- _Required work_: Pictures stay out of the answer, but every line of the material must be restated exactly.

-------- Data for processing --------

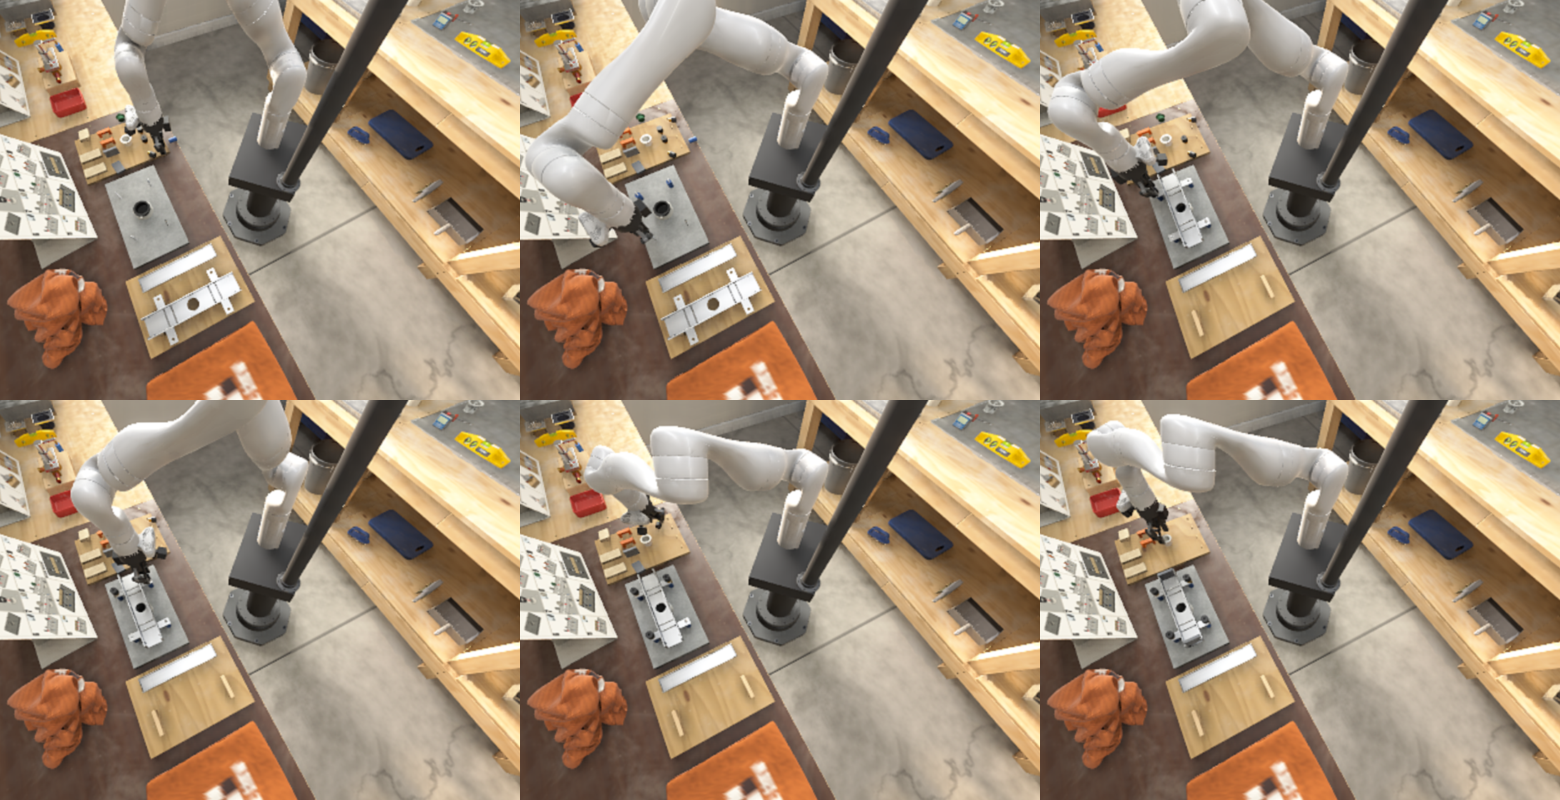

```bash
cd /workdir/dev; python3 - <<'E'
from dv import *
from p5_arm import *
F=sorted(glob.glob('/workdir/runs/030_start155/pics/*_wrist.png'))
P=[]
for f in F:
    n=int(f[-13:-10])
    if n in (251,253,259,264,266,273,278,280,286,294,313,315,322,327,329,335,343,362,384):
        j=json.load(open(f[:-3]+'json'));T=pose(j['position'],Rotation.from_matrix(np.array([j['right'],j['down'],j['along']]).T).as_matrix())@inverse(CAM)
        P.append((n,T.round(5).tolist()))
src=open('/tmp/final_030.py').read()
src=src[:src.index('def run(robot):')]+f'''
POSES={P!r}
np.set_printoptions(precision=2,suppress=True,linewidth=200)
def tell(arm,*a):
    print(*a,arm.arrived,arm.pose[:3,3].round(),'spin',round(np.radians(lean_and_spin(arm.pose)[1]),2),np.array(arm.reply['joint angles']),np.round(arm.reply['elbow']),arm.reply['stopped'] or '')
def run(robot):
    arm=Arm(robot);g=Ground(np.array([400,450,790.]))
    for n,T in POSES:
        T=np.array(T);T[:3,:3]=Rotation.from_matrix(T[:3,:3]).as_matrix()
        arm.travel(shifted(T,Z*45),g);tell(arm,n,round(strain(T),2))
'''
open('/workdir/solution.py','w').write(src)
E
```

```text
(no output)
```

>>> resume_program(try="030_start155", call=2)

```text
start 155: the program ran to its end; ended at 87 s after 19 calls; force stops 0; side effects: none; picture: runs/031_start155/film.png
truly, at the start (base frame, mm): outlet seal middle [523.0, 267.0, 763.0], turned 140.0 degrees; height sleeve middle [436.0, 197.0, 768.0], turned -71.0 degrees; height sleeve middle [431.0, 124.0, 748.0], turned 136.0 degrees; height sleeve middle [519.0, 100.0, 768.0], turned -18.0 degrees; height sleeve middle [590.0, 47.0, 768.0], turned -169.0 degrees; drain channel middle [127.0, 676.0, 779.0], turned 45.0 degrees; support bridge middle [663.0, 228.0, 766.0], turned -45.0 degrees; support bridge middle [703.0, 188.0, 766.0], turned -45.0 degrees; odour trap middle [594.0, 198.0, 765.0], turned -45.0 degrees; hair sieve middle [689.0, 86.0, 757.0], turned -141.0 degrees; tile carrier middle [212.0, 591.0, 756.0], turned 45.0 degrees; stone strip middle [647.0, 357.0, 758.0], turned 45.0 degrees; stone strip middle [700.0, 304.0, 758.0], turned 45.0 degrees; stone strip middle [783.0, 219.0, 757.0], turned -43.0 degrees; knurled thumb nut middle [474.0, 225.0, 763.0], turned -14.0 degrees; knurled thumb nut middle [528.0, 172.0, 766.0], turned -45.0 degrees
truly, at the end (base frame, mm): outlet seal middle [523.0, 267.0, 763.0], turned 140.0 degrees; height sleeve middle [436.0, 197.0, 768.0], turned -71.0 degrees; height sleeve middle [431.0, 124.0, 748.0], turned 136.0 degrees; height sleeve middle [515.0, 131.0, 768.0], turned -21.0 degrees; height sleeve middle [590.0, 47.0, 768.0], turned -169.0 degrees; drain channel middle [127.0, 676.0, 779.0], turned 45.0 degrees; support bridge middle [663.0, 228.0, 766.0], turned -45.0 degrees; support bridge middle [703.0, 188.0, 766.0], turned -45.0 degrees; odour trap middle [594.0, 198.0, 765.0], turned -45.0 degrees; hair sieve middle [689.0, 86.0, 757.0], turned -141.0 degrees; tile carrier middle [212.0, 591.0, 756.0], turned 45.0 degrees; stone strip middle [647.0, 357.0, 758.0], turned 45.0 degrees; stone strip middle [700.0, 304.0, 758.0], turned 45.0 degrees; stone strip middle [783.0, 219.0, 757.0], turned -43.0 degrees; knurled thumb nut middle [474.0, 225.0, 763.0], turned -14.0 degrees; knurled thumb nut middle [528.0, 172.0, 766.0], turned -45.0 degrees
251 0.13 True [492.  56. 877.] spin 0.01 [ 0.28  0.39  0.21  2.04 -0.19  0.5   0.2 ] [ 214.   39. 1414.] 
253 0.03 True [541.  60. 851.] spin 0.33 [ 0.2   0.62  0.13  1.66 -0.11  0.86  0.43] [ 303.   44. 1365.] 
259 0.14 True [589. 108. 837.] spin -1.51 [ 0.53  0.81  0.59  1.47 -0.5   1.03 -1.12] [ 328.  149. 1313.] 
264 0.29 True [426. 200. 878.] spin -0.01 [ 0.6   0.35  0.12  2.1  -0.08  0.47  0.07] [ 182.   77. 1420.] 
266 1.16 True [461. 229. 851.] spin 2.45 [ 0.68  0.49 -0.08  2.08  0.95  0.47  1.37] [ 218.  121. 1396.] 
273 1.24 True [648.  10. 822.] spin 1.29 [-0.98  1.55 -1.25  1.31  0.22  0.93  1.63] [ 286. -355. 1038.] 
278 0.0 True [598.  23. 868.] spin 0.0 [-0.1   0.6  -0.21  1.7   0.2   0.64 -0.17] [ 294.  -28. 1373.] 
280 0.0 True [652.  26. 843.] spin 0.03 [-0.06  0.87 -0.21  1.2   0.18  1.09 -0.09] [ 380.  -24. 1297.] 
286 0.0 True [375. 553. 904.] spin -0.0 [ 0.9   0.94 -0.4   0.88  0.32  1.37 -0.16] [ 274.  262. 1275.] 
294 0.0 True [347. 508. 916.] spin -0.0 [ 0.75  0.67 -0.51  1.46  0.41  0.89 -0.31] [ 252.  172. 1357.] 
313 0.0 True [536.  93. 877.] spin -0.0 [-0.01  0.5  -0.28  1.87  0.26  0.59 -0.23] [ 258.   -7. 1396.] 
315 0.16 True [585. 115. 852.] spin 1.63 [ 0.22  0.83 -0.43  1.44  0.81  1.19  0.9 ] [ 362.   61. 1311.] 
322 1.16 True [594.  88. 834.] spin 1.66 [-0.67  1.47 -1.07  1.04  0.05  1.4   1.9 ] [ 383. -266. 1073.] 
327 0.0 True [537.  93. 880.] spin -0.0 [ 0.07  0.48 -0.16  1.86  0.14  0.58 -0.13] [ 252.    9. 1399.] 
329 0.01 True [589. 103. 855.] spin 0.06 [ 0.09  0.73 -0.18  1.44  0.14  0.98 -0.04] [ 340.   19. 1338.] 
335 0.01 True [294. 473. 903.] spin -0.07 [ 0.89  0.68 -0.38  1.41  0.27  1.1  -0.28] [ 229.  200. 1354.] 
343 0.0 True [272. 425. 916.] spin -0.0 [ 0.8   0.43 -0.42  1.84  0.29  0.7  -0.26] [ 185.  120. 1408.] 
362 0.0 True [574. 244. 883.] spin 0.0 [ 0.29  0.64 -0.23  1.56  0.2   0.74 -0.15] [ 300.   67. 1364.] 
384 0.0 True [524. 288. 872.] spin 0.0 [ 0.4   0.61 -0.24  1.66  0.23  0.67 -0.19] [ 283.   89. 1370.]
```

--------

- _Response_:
```bash
cd /workdir/dev; python3 - <<'E'
from dv import *
from p5_arm import *
F=sorted(glob.glob('/workdir/runs/030_start155/pics/*_wrist.png'))
P=[]
for f in F:
    n=int(f[-13:-10])
    if n in (251,253,259,264,266,273,278,280,286,294,313,315,322,327,329,335,343,362,384):
        j=json.load(open(f[:-3]+'json'));T=pose(j['position'],Rotation.from_matrix(np.array([j['right'],j['down'],j['along']]).T).as_matrix())@inverse(CAM)
        P.append((n,T.round(5).tolist()))
src=open('/tmp/final_030.py').read()
src=src[:src.index('def run(robot):')]+f'''
POSES={P!r}
np.set_printoptions(precision=2,suppress=True,linewidth=200)
def tell(arm,*a):
    print(*a,arm.arrived,arm.pose[:3,3].round(),'spin',round(np.radians(lean_and_spin(arm.pose)[1]),2),np.array(arm.reply['joint angles']),np.round(arm.reply['elbow']),arm.reply['stopped'] or '')
def run(robot):
    arm=Arm(robot);g=Ground(np.array([400,450,790.]))
    for n,T in POSES:
        T=np.array(T);T[:3,:3]=Rotation.from_matrix(T[:3,:3]).as_matrix()
        arm.travel(shifted(T,Z*45),g);tell(arm,n,round(strain(T),2))
'''
open('/workdir/solution.py','w').write(src)
E
```

```text
(no output)
```

>>> resume_program(try="030_start155", call=2)

```text
start 155: the program ran to its end; ended at 87 s after 19 calls; force stops 0; side effects: none; picture: runs/031_start155/film.png
truly, at the start (base frame, mm): outlet seal middle [523.0, 267.0, 763.0], turned 140.0 degrees; height sleeve middle [436.0, 197.0, 768.0], turned -71.0 degrees; height sleeve middle [431.0, 124.0, 748.0], turned 136.0 degrees; height sleeve middle [519.0, 100.0, 768.0], turned -18.0 degrees; height sleeve middle [590.0, 47.0, 768.0], turned -169.0 degrees; drain channel middle [127.0, 676.0, 779.0], turned 45.0 degrees; support bridge middle [663.0, 228.0, 766.0], turned -45.0 degrees; support bridge middle [703.0, 188.0, 766.0], turned -45.0 degrees; odour trap middle [594.0, 198.0, 765.0], turned -45.0 degrees; hair sieve middle [689.0, 86.0, 757.0], turned -141.0 degrees; tile carrier middle [212.0, 591.0, 756.0], turned 45.0 degrees; stone strip middle [647.0, 357.0, 758.0], turned 45.0 degrees; stone strip middle [700.0, 304.0, 758.0], turned 45.0 degrees; stone strip middle [783.0, 219.0, 757.0], turned -43.0 degrees; knurled thumb nut middle [474.0, 225.0, 763.0], turned -14.0 degrees; knurled thumb nut middle [528.0, 172.0, 766.0], turned -45.0 degrees
truly, at the end (base frame, mm): outlet seal middle [523.0, 267.0, 763.0], turned 140.0 degrees; height sleeve middle [436.0, 197.0, 768.0], turned -71.0 degrees; height sleeve middle [431.0, 124.0, 748.0], turned 136.0 degrees; height sleeve middle [515.0, 131.0, 768.0], turned -21.0 degrees; height sleeve middle [590.0, 47.0, 768.0], turned -169.0 degrees; drain channel middle [127.0, 676.0, 779.0], turned 45.0 degrees; support bridge middle [663.0, 228.0, 766.0], turned -45.0 degrees; support bridge middle [703.0, 188.0, 766.0], turned -45.0 degrees; odour trap middle [594.0, 198.0, 765.0], turned -45.0 degrees; hair sieve middle [689.0, 86.0, 757.0], turned -141.0 degrees; tile carrier middle [212.0, 591.0, 756.0], turned 45.0 degrees; stone strip middle [647.0, 357.0, 758.0], turned 45.0 degrees; stone strip middle [700.0, 304.0, 758.0], turned 45.0 degrees; stone strip middle [783.0, 219.0, 757.0], turned -43.0 degrees; knurled thumb nut middle [474.0, 225.0, 763.0], turned -14.0 degrees; knurled thumb nut middle [528.0, 172.0, 766.0], turned -45.0 degrees
251 0.13 True [492.  56. 877.] spin 0.01 [ 0.28  0.39  0.21  2.04 -0.19  0.5   0.2 ] [ 214.   39. 1414.] 
253 0.03 True [541.  60. 851.] spin 0.33 [ 0.2   0.62  0.13  1.66 -0.11  0.86  0.43] [ 303.   44. 1365.] 
259 0.14 True [589. 108. 837.] spin -1.51 [ 0.53  0.81  0.59  1.47 -0.5   1.03 -1.12] [ 328.  149. 1313.] 
264 0.29 True [426. 200. 878.] spin -0.01 [ 0.6   0.35  0.12  2.1  -0.08  0.47  0.07] [ 182.   77. 1420.] 
266 1.16 True [461. 229. 851.] spin 2.45 [ 0.68  0.49 -0.08  2.08  0.95  0.47  1.37] [ 218.  121. 1396.] 
273 1.24 True [648.  10. 822.] spin 1.29 [-0.98  1.55 -1.25  1.31  0.22  0.93  1.63] [ 286. -355. 1038.] 
278 0.0 True [598.  23. 868.] spin 0.0 [-0.1   0.6  -0.21  1.7   0.2   0.64 -0.17] [ 294.  -28. 1373.] 
280 0.0 True [652.  26. 843.] spin 0.03 [-0.06  0.87 -0.21  1.2   0.18  1.09 -0.09] [ 380.  -24. 1297.] 
286 0.0 True [375. 553. 904.] spin -0.0 [ 0.9   0.94 -0.4   0.88  0.32  1.37 -0.16] [ 274.  262. 1275.] 
294 0.0 True [347. 508. 916.] spin -0.0 [ 0.75  0.67 -0.51  1.46  0.41  0.89 -0.31] [ 252.  172. 1357.] 
313 0.0 True [536.  93. 877.] spin -0.0 [-0.01  0.5  -0.28  1.87  0.26  0.59 -0.23] [ 258.   -7. 1396.] 
315 0.16 True [585. 115. 852.] spin 1.63 [ 0.22  0.83 -0.43  1.44  0.81  1.19  0.9 ] [ 362.   61. 1311.] 
322 1.16 True [594.  88. 834.] spin 1.66 [-0.67  1.47 -1.07  1.04  0.05  1.4   1.9 ] [ 383. -266. 1073.] 
327 0.0 True [537.  93. 880.] spin -0.0 [ 0.07  0.48 -0.16  1.86  0.14  0.58 -0.13] [ 252.    9. 1399.] 
329 0.01 True [589. 103. 855.] spin 0.06 [ 0.09  0.73 -0.18  1.44  0.14  0.98 -0.04] [ 340.   19. 1338.] 
335 0.01 True [294. 473. 903.] spin -0.07 [ 0.89  0.68 -0.38  1.41  0.27  1.1  -0.28] [ 229.  200. 1354.] 
343 0.0 True [272. 425. 916.] spin -0.0 [ 0.8   0.43 -0.42  1.84  0.29  0.7  -0.26] [ 185.  120. 1408.] 
362 0.0 True [574. 244. 883.] spin 0.0 [ 0.29  0.64 -0.23  1.56  0.2   0.74 -0.15] [ 300.   67. 1364.] 
384 0.0 True [524. 288. 872.] spin 0.0 [ 0.4   0.61 -0.24  1.66  0.23  0.67 -0.19] [ 283.   89. 1370.]
```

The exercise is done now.